Esta es la gran misión que Dios nos ha confiado: ser ministros de la reconciliación, apoyar la acción creadora, unificadora y reconciliadora del Espíritu en este mundo, porque en ciertos ámbitos este mundo aparece dividido, enfrentado, sometido a la idolatría del poder, del placer y del dinero. El Espíritu nos libera de ese "yo" divino, para abrirnos a la relación con el Padre y con los hermanos: "Todo viene de Dios, que nos reconcilió consigo mismo por Cristo y nos confió el ministerio de la reconciliación, pues fue Dios quien, en Cristo, reconcilió consigo al mundo, sin tener en cuenta las faltas de los hombres y poniendo en nuestros labios la palabra de la reconciliación". (2 Cor 5,18-19). La obra de la reconciliación nos adentra en las profundidades del amor y la misericordia de Dios.
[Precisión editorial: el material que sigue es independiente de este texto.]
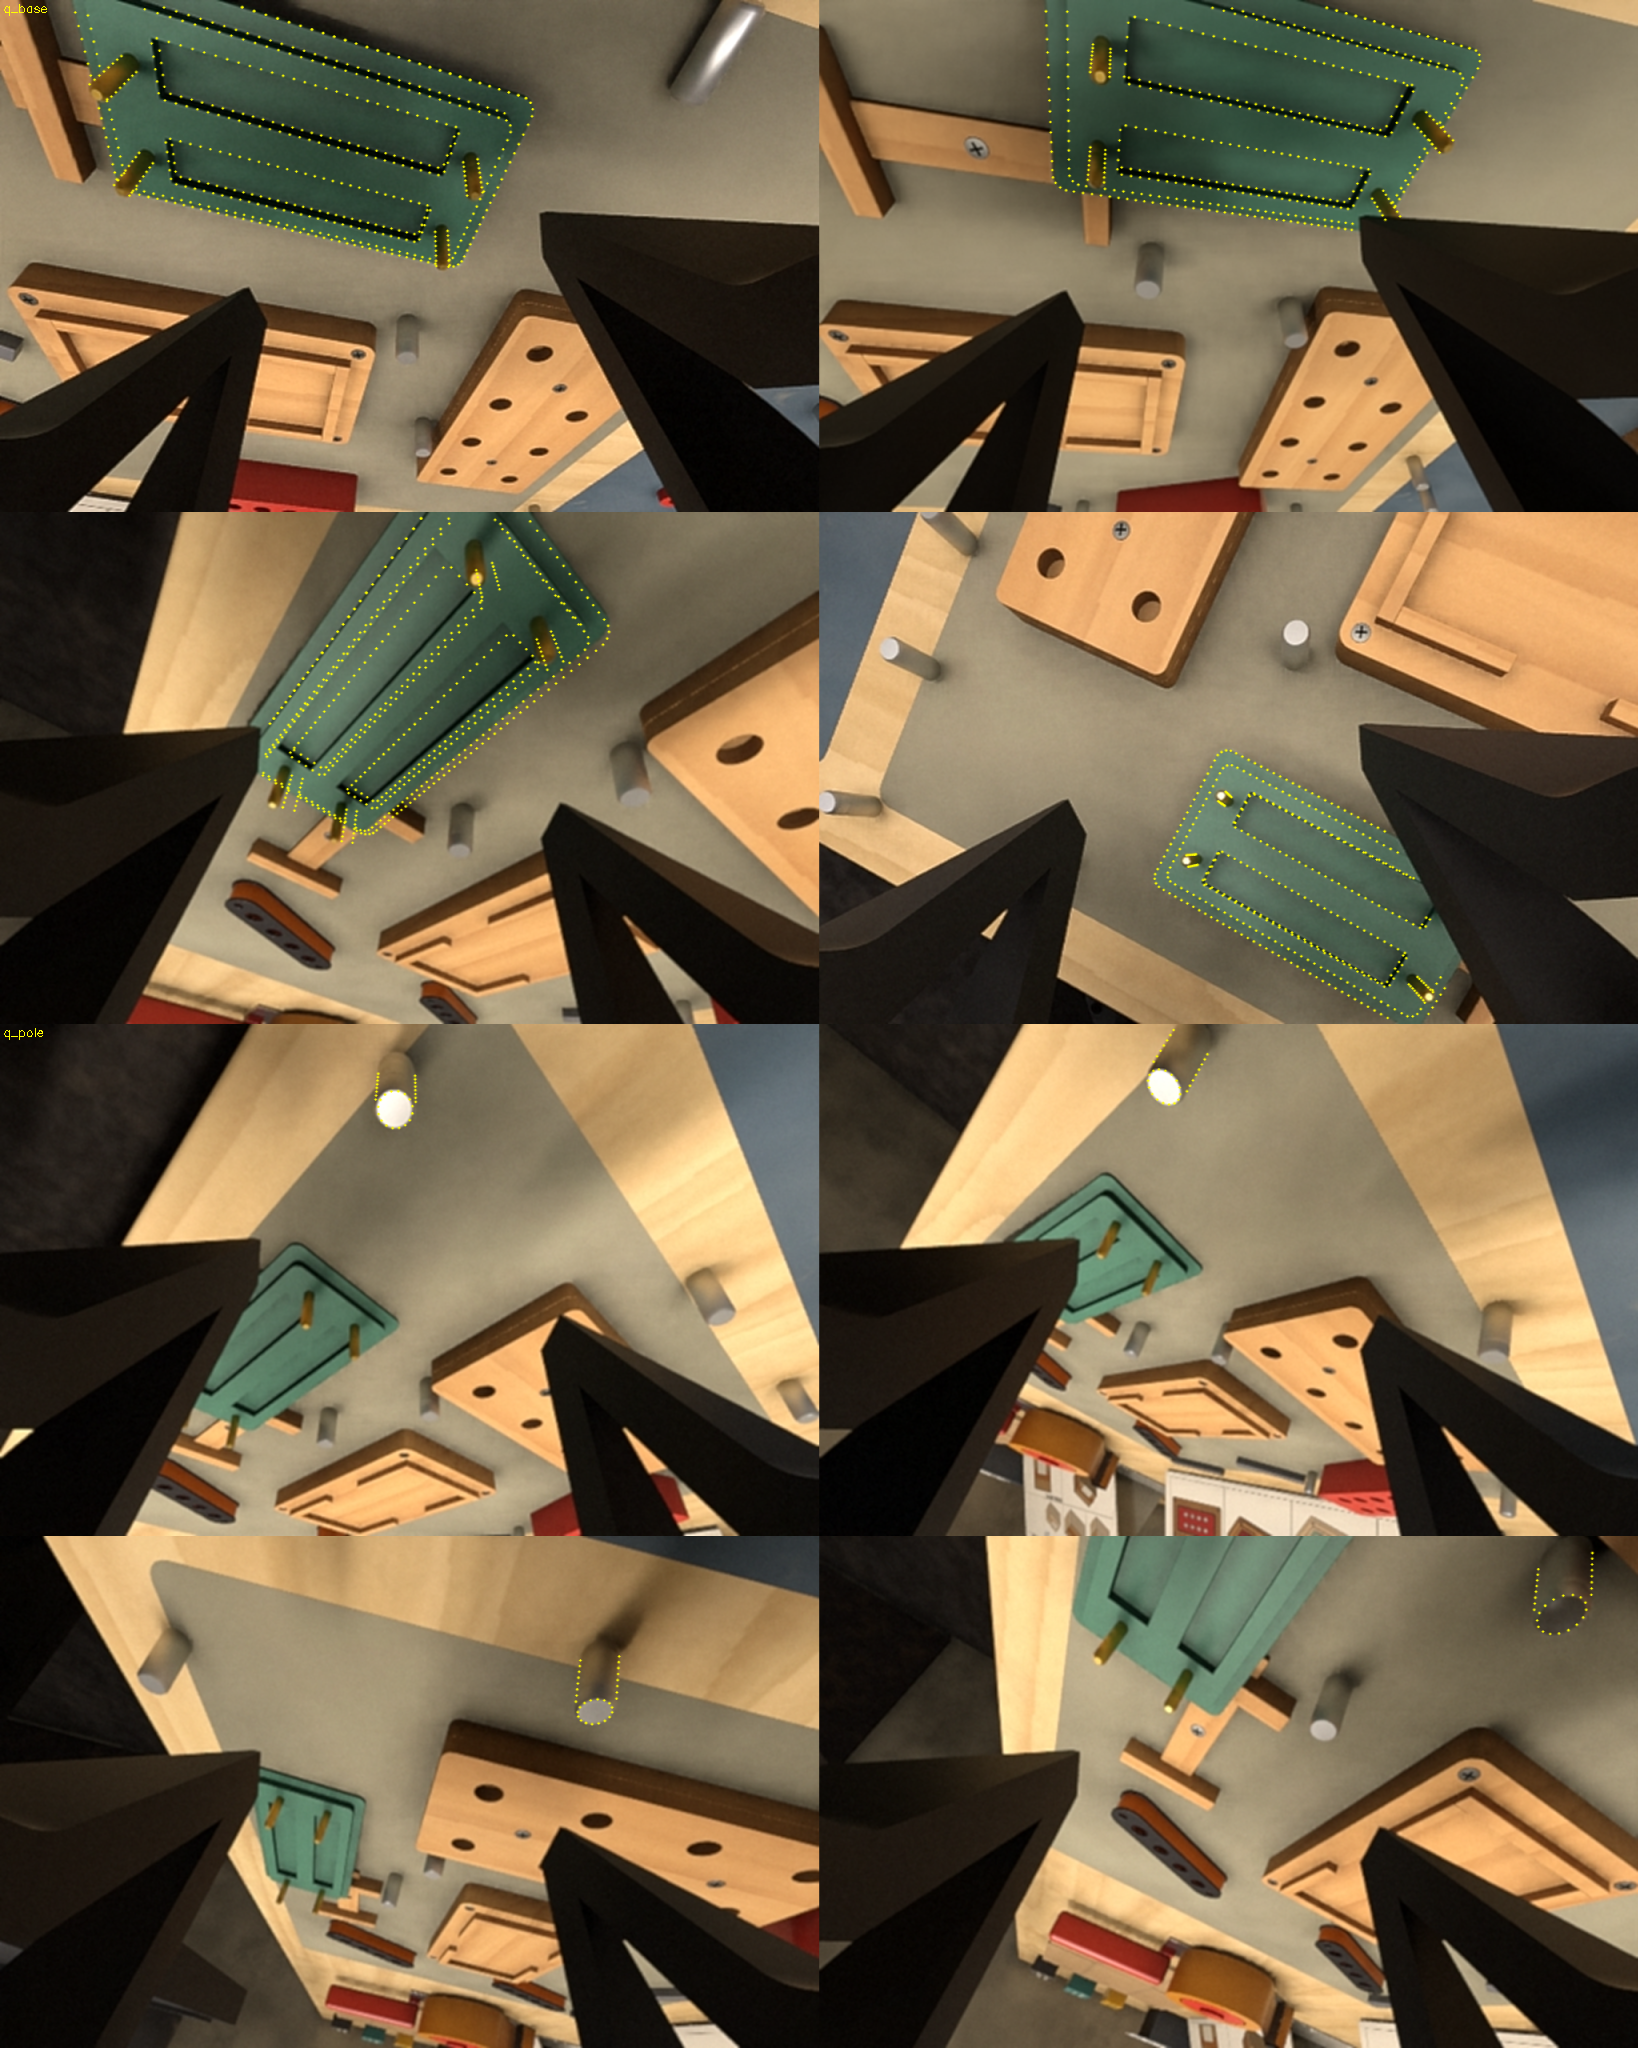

Más allá del régimen de la ley, la reconciliación nos introduce en el reino de la gracia, el júbilo y la amnistía total.
El reino de la gracia
El Espíritu nos inunda de gozo y alegría, cancelando deudas y haciéndonos olvidar las ofensas y los pecados ligados a nuestra fragilidad, para que nos dejemos seducir de verdad por la fuerza de la gratuidad del amor, su dinamismo creador que todo lo renueva. Jesús, lleno del Espíritu, proclama que la misión que emprende supera todos los cálculos y todas las expectativas. El Reino de Dios es el año de gracia, el año jubilar perpetuo. Este es el plan de Dios para la humanidad: "El Espíritu del Señor está sobre mí, porque me ha ungido. Me ha enviado a llevar la Buena Noticia a los pobres, a proclamar la liberación a los cautivos y la vista a los ciegos, a poner en libertad a los oprimidos, a proclamar el año de gracia del Señor". (Lc 4, 18-19).
Estas palabras descubren y presentan un rostro de Dios que suscita admiración, sorpresa y un sentimiento de alegría y liberación, pero también incomodidad y oposición en quienes viven una religiosidad ritualista, formal, sujeta a reglas muy rígidas que les impiden abrirse a la novedad del Espíritu : "Todos daban testimonio de él y se maravillaban de las palabras llenas de gracia que salían de su boca". (Lc 4, 22).
Este ministerio del Espíritu que hemos recibido es un ministerio de gracia, de gratuidad. Se trata de acoger el don de Dios para que nos transforme, nos renueve; en una palabra, se trata de renacer: "Quien no nace del agua y del Espíritu no puede entrar en el Reino de Dios". (Jn 3,5). Nacer es doloroso, por supuesto, pero es fuente de alegría y de gozo" (Jn 16,21-22). Ésa es la gran obra del Espíritu: él es la fuente. Por eso todo es gracia: "De su plenitud todos hemos recibido gracia por gracia". (Jn 1,16).
El cristiano, y más especialmente el sacerdote, debe estar imbuido del Espíritu Santo, poseído por él porque ha recibido un ministerio espiritual. El padre Chevrier descubrió y experimentó lo que es el Espíritu en la vida del cristiano y del sacerdote. "Tener el Espíritu de Dios lo es todo. Lo es todo para uno mismo. Lo es todo para una comunidad. (VD 231). Podríamos añadir: "Eso es todo para un presbiterio", para una iglesia local. Una vez más, el padre Chevrier nos recuerda que el Espíritu de Dios es el mayor tesoro, el don más hermoso que Dios nos hace. Esto supone que tengamos la actitud de recibirlo y también de pedirlo para nosotros y para los demás: "El Espíritu de Dios... dárselo a alguien es el mayor tesoro que Dios puede darle. Y el mayor tesoro de Dios en la tierra es dar su Espíritu a ciertas personas para que otros puedan verlo, consultarlo, seguirlo y beneficiarse de él". (VD 229). Una vez más, estamos llamados a poner en práctica y hacer vida estas palabras del Padre Chevrier, tantas veces leídas y meditadas, sobre lo que debemos hacer para adquirir el Espíritu de Dios: "Estudiando el Santo Evangelio y rezando mucho". (VD 227).